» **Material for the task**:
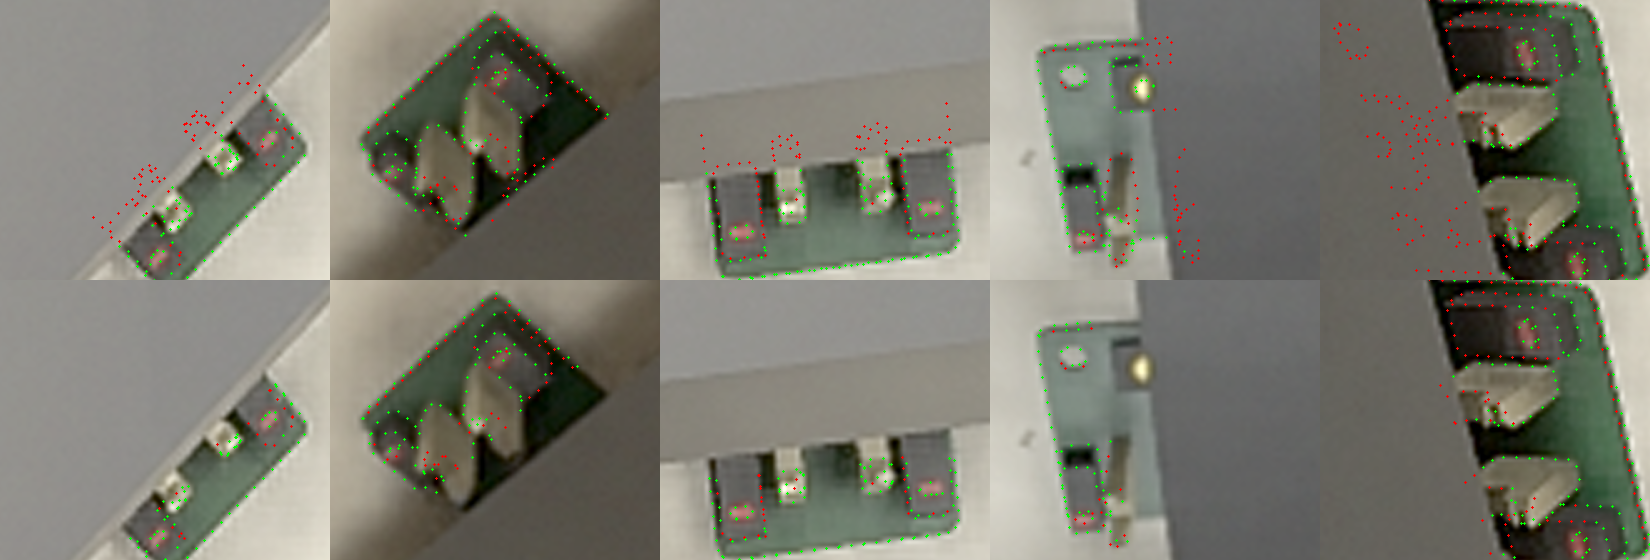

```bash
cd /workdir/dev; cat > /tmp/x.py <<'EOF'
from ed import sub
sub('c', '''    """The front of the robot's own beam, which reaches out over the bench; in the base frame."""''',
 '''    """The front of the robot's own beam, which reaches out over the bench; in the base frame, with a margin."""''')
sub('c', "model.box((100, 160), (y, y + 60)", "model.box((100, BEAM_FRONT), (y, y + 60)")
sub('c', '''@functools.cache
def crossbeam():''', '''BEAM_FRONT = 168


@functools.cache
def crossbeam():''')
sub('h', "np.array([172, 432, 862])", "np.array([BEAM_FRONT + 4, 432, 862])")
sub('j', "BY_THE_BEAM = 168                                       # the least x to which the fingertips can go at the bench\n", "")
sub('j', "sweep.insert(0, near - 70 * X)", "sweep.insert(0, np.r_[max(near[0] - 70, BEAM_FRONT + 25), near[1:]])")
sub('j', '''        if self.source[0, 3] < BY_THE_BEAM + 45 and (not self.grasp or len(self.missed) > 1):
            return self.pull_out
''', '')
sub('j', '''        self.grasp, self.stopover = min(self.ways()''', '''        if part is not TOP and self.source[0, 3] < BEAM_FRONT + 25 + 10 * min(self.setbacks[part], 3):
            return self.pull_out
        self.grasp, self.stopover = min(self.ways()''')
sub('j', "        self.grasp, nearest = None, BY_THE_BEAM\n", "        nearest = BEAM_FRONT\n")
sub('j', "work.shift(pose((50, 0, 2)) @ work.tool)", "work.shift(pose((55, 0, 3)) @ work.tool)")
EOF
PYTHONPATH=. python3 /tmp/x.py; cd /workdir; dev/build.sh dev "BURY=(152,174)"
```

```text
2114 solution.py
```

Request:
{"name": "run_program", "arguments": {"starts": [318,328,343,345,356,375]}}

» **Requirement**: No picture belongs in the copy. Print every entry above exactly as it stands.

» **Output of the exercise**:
```bash
cd /workdir/dev; cat > /tmp/x.py <<'EOF'
from ed import sub
sub('c', '''    """The front of the robot's own beam, which reaches out over the bench; in the base frame."""''',
 '''    """The front of the robot's own beam, which reaches out over the bench; in the base frame, with a margin."""''')
sub('c', "model.box((100, 160), (y, y + 60)", "model.box((100, BEAM_FRONT), (y, y + 60)")
sub('c', '''@functools.cache
def crossbeam():''', '''BEAM_FRONT = 168


@functools.cache
def crossbeam():''')
sub('h', "np.array([172, 432, 862])", "np.array([BEAM_FRONT + 4, 432, 862])")
sub('j', "BY_THE_BEAM = 168                                       # the least x to which the fingertips can go at the bench\n", "")
sub('j', "sweep.insert(0, near - 70 * X)", "sweep.insert(0, np.r_[max(near[0] - 70, BEAM_FRONT + 25), near[1:]])")
sub('j', '''        if self.source[0, 3] < BY_THE_BEAM + 45 and (not self.grasp or len(self.missed) > 1):
            return self.pull_out
''', '')
sub('j', '''        self.grasp, self.stopover = min(self.ways()''', '''        if part is not TOP and self.source[0, 3] < BEAM_FRONT + 25 + 10 * min(self.setbacks[part], 3):
            return self.pull_out
        self.grasp, self.stopover = min(self.ways()''')
sub('j', "        self.grasp, nearest = None, BY_THE_BEAM\n", "        nearest = BEAM_FRONT\n")
sub('j', "work.shift(pose((50, 0, 2)) @ work.tool)", "work.shift(pose((55, 0, 3)) @ work.tool)")
EOF
PYTHONPATH=. python3 /tmp/x.py; cd /workdir; dev/build.sh dev "BURY=(152,174)"
```

```text
2114 solution.py
```

Request:
{"name": "run_program", "arguments": {"starts": [318,328,343,345,356,375]}}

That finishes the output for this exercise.